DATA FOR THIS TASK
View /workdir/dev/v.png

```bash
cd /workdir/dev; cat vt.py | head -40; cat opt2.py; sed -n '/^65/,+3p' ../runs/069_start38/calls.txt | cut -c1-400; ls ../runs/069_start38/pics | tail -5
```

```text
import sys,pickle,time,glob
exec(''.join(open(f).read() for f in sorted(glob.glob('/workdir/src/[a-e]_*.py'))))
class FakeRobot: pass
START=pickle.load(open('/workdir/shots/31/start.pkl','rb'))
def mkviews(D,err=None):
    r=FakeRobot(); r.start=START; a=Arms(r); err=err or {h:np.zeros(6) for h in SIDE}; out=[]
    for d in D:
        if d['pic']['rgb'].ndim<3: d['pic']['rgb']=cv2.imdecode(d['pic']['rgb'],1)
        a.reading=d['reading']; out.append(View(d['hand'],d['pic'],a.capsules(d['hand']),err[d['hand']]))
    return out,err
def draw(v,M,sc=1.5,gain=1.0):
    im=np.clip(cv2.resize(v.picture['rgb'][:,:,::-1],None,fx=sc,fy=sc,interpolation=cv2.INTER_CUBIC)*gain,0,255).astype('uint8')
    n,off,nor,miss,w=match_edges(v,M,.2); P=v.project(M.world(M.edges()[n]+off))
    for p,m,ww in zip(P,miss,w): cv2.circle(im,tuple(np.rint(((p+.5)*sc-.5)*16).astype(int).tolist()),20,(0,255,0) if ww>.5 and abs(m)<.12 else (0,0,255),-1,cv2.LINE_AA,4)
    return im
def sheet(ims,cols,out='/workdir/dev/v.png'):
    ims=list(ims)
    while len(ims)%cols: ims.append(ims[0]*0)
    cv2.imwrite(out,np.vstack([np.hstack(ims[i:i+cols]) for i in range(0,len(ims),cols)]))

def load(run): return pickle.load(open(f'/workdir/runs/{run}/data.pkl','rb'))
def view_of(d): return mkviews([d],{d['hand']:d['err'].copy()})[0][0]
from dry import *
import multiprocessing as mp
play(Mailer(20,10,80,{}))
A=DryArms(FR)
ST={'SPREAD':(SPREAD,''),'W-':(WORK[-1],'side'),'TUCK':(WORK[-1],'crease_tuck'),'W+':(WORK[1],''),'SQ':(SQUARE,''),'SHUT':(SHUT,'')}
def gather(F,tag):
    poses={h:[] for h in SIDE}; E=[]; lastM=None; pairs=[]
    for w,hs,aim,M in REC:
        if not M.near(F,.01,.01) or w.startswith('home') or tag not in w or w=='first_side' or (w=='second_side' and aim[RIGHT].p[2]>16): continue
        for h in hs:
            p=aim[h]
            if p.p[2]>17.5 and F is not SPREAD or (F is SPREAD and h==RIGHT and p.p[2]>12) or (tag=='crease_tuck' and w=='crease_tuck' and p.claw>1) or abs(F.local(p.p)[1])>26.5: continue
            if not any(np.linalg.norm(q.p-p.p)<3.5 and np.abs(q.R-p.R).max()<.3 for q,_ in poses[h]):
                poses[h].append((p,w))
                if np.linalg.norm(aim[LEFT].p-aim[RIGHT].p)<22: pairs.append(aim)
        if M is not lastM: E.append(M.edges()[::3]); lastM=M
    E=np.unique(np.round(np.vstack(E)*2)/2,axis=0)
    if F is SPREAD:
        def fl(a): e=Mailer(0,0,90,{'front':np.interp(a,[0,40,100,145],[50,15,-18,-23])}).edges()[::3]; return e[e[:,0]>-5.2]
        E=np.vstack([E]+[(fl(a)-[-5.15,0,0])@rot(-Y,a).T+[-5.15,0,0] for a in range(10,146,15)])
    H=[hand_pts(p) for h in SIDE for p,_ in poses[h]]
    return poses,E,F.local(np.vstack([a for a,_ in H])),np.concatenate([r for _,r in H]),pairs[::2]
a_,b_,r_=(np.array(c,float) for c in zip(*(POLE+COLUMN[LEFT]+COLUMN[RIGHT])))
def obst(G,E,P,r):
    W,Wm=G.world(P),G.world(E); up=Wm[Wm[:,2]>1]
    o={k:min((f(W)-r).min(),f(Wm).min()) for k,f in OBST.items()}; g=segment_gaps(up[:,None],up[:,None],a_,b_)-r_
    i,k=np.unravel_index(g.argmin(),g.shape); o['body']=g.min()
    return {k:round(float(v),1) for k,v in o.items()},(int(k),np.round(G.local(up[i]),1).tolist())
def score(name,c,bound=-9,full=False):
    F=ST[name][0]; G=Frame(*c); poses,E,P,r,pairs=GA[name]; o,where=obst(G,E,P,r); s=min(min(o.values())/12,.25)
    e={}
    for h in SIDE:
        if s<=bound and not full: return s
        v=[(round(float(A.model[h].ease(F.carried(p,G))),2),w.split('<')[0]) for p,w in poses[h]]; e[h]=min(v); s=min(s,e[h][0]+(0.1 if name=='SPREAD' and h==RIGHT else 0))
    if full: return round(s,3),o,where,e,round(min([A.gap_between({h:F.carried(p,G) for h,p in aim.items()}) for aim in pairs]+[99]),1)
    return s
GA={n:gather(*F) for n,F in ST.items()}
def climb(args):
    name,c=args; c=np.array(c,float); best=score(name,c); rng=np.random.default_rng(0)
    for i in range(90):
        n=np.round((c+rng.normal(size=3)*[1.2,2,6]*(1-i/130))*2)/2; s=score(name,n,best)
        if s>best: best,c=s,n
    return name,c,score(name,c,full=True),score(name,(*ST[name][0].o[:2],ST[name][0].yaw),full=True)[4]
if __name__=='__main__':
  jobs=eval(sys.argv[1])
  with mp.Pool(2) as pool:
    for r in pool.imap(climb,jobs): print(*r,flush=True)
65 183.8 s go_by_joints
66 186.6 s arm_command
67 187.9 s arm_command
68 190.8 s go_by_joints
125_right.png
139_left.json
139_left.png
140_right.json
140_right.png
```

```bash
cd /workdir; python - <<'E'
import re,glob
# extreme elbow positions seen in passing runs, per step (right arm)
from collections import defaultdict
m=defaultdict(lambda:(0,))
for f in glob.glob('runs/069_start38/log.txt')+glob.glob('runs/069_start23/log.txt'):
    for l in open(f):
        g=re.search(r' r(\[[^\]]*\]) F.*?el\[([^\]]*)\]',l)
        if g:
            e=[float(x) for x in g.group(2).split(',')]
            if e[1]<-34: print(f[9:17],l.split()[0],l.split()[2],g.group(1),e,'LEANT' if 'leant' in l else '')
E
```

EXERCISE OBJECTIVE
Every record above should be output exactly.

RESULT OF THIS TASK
View /workdir/dev/v.png

```bash
cd /workdir/dev; cat vt.py | head -40; cat opt2.py; sed -n '/^65/,+3p' ../runs/069_start38/calls.txt | cut -c1-400; ls ../runs/069_start38/pics | tail -5
```

```text
import sys,pickle,time,glob
exec(''.join(open(f).read() for f in sorted(glob.glob('/workdir/src/[a-e]_*.py'))))
class FakeRobot: pass
START=pickle.load(open('/workdir/shots/31/start.pkl','rb'))
def mkviews(D,err=None):
    r=FakeRobot(); r.start=START; a=Arms(r); err=err or {h:np.zeros(6) for h in SIDE}; out=[]
    for d in D:
        if d['pic']['rgb'].ndim<3: d['pic']['rgb']=cv2.imdecode(d['pic']['rgb'],1)
        a.reading=d['reading']; out.append(View(d['hand'],d['pic'],a.capsules(d['hand']),err[d['hand']]))
    return out,err
def draw(v,M,sc=1.5,gain=1.0):
    im=np.clip(cv2.resize(v.picture['rgb'][:,:,::-1],None,fx=sc,fy=sc,interpolation=cv2.INTER_CUBIC)*gain,0,255).astype('uint8')
    n,off,nor,miss,w=match_edges(v,M,.2); P=v.project(M.world(M.edges()[n]+off))
    for p,m,ww in zip(P,miss,w): cv2.circle(im,tuple(np.rint(((p+.5)*sc-.5)*16).astype(int).tolist()),20,(0,255,0) if ww>.5 and abs(m)<.12 else (0,0,255),-1,cv2.LINE_AA,4)
    return im
def sheet(ims,cols,out='/workdir/dev/v.png'):
    ims=list(ims)
    while len(ims)%cols: ims.append(ims[0]*0)
    cv2.imwrite(out,np.vstack([np.hstack(ims[i:i+cols]) for i in range(0,len(ims),cols)]))

def load(run): return pickle.load(open(f'/workdir/runs/{run}/data.pkl','rb'))
def view_of(d): return mkviews([d],{d['hand']:d['err'].copy()})[0][0]
from dry import *
import multiprocessing as mp
play(Mailer(20,10,80,{}))
A=DryArms(FR)
ST={'SPREAD':(SPREAD,''),'W-':(WORK[-1],'side'),'TUCK':(WORK[-1],'crease_tuck'),'W+':(WORK[1],''),'SQ':(SQUARE,''),'SHUT':(SHUT,'')}
def gather(F,tag):
    poses={h:[] for h in SIDE}; E=[]; lastM=None; pairs=[]
    for w,hs,aim,M in REC:
        if not M.near(F,.01,.01) or w.startswith('home') or tag not in w or w=='first_side' or (w=='second_side' and aim[RIGHT].p[2]>16): continue
        for h in hs:
            p=aim[h]
            if p.p[2]>17.5 and F is not SPREAD or (F is SPREAD and h==RIGHT and p.p[2]>12) or (tag=='crease_tuck' and w=='crease_tuck' and p.claw>1) or abs(F.local(p.p)[1])>26.5: continue
            if not any(np.linalg.norm(q.p-p.p)<3.5 and np.abs(q.R-p.R).max()<.3 for q,_ in poses[h]):
                poses[h].append((p,w))
                if np.linalg.norm(aim[LEFT].p-aim[RIGHT].p)<22: pairs.append(aim)
        if M is not lastM: E.append(M.edges()[::3]); lastM=M
    E=np.unique(np.round(np.vstack(E)*2)/2,axis=0)
    if F is SPREAD:
        def fl(a): e=Mailer(0,0,90,{'front':np.interp(a,[0,40,100,145],[50,15,-18,-23])}).edges()[::3]; return e[e[:,0]>-5.2]
        E=np.vstack([E]+[(fl(a)-[-5.15,0,0])@rot(-Y,a).T+[-5.15,0,0] for a in range(10,146,15)])
    H=[hand_pts(p) for h in SIDE for p,_ in poses[h]]
    return poses,E,F.local(np.vstack([a for a,_ in H])),np.concatenate([r for _,r in H]),pairs[::2]
a_,b_,r_=(np.array(c,float) for c in zip(*(POLE+COLUMN[LEFT]+COLUMN[RIGHT])))
def obst(G,E,P,r):
    W,Wm=G.world(P),G.world(E); up=Wm[Wm[:,2]>1]
    o={k:min((f(W)-r).min(),f(Wm).min()) for k,f in OBST.items()}; g=segment_gaps(up[:,None],up[:,None],a_,b_)-r_
    i,k=np.unravel_index(g.argmin(),g.shape); o['body']=g.min()
    return {k:round(float(v),1) for k,v in o.items()},(int(k),np.round(G.local(up[i]),1).tolist())
def score(name,c,bound=-9,full=False):
    F=ST[name][0]; G=Frame(*c); poses,E,P,r,pairs=GA[name]; o,where=obst(G,E,P,r); s=min(min(o.values())/12,.25)
    e={}
    for h in SIDE:
        if s<=bound and not full: return s
        v=[(round(float(A.model[h].ease(F.carried(p,G))),2),w.split('<')[0]) for p,w in poses[h]]; e[h]=min(v); s=min(s,e[h][0]+(0.1 if name=='SPREAD' and h==RIGHT else 0))
    if full: return round(s,3),o,where,e,round(min([A.gap_between({h:F.carried(p,G) for h,p in aim.items()}) for aim in pairs]+[99]),1)
    return s
GA={n:gather(*F) for n,F in ST.items()}
def climb(args):
    name,c=args; c=np.array(c,float); best=score(name,c); rng=np.random.default_rng(0)
    for i in range(90):
        n=np.round((c+rng.normal(size=3)*[1.2,2,6]*(1-i/130))*2)/2; s=score(name,n,best)
        if s>best: best,c=s,n
    return name,c,score(name,c,full=True),score(name,(*ST[name][0].o[:2],ST[name][0].yaw),full=True)[4]
if __name__=='__main__':
  jobs=eval(sys.argv[1])
  with mp.Pool(2) as pool:
    for r in pool.imap(climb,jobs): print(*r,flush=True)
65 183.8 s go_by_joints
66 186.6 s arm_command
67 187.9 s arm_command
68 190.8 s go_by_joints
125_right.png
139_left.json
139_left.png
140_right.json
140_right.png
```

```bash
cd /workdir; python - <<'E'
import re,glob
# extreme elbow positions seen in passing runs, per step (right arm)
from collections import defaultdict
m=defaultdict(lambda:(0,))
for f in glob.glob('runs/069_start38/log.txt')+glob.glob('runs/069_start23/log.txt'):
    for l in open(f):
        g=re.search(r' r(\[[^\]]*\]) F.*?el\[([^\]]*)\]',l)
        if g:
            e=[float(x) for x in g.group(2).split(',')]
            if e[1]<-34: print(f[9:17],l.split()[0],l.split()[2],g.group(1),e,'LEANT' if 'leant' in l else '')
E
```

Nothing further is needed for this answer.